Bibliotecas

Recuerdo entrar a la Gener y Del Monte de la mano de mi hermana, que ya tenía edad suficiente para portar el carné de lectora, y pedía en préstamo libros para ella y para mí. Recuerdo la penumbra, las caras inteligentes de quienes leían bajo las lámparas amarillas, aquella carta de amor que me encontré en un volumen… pero sobre todo el olor.
Es lo que más me atrae de las bibliotecas, su olor a polvo dulce a libro viejo, a saber antiguo.
En cada escuela la biblioteca fue mi refugio y las bibliotecarias grandes amigas; en ellas pasé muchos años de lectura desordenada y desenfrenada.

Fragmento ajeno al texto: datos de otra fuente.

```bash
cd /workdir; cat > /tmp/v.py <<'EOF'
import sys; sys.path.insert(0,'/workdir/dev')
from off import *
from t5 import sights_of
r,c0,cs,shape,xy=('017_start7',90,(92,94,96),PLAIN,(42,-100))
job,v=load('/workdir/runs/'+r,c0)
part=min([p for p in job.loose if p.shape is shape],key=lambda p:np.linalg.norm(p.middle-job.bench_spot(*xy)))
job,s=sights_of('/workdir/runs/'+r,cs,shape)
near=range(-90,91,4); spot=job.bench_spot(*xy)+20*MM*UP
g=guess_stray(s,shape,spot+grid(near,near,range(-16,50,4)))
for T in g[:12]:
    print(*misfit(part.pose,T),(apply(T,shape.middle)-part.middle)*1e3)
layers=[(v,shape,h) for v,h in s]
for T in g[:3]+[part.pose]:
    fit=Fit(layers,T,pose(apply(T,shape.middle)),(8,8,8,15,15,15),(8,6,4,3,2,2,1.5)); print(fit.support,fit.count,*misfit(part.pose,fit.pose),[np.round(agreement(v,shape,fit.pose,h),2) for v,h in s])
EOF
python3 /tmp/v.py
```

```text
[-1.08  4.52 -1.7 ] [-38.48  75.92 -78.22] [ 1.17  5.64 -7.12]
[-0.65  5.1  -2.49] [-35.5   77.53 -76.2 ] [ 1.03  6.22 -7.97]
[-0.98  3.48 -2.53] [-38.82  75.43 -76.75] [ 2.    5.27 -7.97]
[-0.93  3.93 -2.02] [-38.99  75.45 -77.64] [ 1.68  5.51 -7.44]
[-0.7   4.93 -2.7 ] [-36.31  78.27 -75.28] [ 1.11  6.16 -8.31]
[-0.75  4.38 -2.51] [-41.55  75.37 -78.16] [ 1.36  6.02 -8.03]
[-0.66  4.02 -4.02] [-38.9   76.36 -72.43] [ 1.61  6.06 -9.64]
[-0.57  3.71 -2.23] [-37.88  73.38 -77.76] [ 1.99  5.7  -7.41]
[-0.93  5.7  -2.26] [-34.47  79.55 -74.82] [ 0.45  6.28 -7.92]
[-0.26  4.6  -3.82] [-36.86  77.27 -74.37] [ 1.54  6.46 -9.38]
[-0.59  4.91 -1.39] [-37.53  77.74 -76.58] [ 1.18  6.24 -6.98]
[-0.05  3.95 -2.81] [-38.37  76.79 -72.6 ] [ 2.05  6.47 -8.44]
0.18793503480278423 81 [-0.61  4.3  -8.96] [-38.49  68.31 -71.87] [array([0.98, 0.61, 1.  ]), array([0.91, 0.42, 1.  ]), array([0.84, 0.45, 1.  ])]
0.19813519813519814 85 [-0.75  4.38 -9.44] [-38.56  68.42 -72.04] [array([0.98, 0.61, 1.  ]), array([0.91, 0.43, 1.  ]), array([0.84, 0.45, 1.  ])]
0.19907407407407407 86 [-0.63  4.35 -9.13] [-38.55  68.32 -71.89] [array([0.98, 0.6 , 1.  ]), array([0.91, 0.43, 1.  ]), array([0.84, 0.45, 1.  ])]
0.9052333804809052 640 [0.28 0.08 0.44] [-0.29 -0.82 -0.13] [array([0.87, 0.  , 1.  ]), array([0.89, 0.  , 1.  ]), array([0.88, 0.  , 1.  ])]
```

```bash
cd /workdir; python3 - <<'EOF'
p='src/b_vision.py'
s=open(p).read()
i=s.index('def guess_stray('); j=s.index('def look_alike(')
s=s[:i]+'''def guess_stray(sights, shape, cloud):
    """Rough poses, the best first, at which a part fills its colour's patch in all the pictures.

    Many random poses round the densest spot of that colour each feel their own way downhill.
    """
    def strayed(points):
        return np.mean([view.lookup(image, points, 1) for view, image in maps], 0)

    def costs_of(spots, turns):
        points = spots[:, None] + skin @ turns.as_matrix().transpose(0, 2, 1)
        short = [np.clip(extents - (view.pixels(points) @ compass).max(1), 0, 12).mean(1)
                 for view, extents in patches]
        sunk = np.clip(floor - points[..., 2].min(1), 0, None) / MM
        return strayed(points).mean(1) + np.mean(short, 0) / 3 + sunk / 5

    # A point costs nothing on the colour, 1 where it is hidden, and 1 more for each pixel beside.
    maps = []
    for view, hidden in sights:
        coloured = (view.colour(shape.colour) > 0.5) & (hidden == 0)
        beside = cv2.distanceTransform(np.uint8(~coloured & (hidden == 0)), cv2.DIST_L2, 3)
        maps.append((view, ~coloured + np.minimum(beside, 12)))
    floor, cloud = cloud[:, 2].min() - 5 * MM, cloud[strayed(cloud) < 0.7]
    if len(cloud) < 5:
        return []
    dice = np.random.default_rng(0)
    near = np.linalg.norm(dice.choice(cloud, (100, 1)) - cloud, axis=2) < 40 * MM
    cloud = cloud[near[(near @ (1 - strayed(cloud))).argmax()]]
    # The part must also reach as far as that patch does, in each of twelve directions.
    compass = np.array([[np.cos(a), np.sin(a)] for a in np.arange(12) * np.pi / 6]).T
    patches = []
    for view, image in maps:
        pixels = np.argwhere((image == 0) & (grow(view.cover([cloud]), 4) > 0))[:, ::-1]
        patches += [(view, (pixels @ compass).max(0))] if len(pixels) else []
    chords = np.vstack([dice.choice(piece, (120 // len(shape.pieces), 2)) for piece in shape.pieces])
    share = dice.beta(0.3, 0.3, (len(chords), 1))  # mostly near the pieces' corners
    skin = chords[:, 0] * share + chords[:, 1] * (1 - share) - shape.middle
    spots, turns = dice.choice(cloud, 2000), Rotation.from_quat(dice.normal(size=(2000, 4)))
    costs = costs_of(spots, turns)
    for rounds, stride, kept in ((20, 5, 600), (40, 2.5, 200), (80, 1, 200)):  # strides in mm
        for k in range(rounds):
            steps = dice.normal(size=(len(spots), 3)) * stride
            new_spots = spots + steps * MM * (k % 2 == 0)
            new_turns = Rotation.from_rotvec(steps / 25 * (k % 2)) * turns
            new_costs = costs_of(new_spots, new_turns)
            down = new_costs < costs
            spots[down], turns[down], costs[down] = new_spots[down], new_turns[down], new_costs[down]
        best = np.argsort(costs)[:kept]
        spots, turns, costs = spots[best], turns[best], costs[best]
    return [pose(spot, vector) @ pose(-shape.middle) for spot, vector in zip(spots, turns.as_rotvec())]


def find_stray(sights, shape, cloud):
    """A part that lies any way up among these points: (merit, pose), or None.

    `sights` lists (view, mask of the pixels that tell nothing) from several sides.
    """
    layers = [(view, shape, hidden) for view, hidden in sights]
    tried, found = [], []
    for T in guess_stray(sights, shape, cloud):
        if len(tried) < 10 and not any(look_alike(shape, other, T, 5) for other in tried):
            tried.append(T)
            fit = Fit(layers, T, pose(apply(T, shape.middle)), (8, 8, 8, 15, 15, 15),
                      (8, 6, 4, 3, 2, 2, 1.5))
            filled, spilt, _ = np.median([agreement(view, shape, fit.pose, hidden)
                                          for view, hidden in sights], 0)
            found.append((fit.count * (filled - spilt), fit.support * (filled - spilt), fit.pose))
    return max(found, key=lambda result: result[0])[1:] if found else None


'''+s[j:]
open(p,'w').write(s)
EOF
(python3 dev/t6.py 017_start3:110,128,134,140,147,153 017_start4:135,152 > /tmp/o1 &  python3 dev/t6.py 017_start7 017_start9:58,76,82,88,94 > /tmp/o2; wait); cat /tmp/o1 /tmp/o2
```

No temo decir que la física, la química, la matemática, no dejaron mucha huella en mí, salvo elementales nociones; sin embargo, a cada página amarilla que devoré en esos sitios debo cuanto soy y cuanto escribo.
Agradezco a las señoras de hablar melodioso, ajenas al ritmo atropellado de un centro docente, emocionadas si veían a algún niño entrar en su templo y llevarse un libro a casa. Por sus orientaciones, por los maravillosos concursos escribí mis primeros poemas y también los de hoy.
Por ellas leí Los tres gordiflones, Juan Quinquín en Pueblo Mocho, Doña Bárbara, Los pasos perdidos, Los miserables…
Las bibliotecas marcaron mi infancia y adolescencia. Pensar en ellas trae a mares la nostalgia.

También hay historias, casi de terror, de ejemplares únicos robados, vendidos, convertidos en pulpa… me estremece escucharlas.
No sé cuándo llegará la solución, ojalá no sea demasiado tarde. Ningún pueblo, absolutamente ninguno, merece ver morir sus bibliotecas.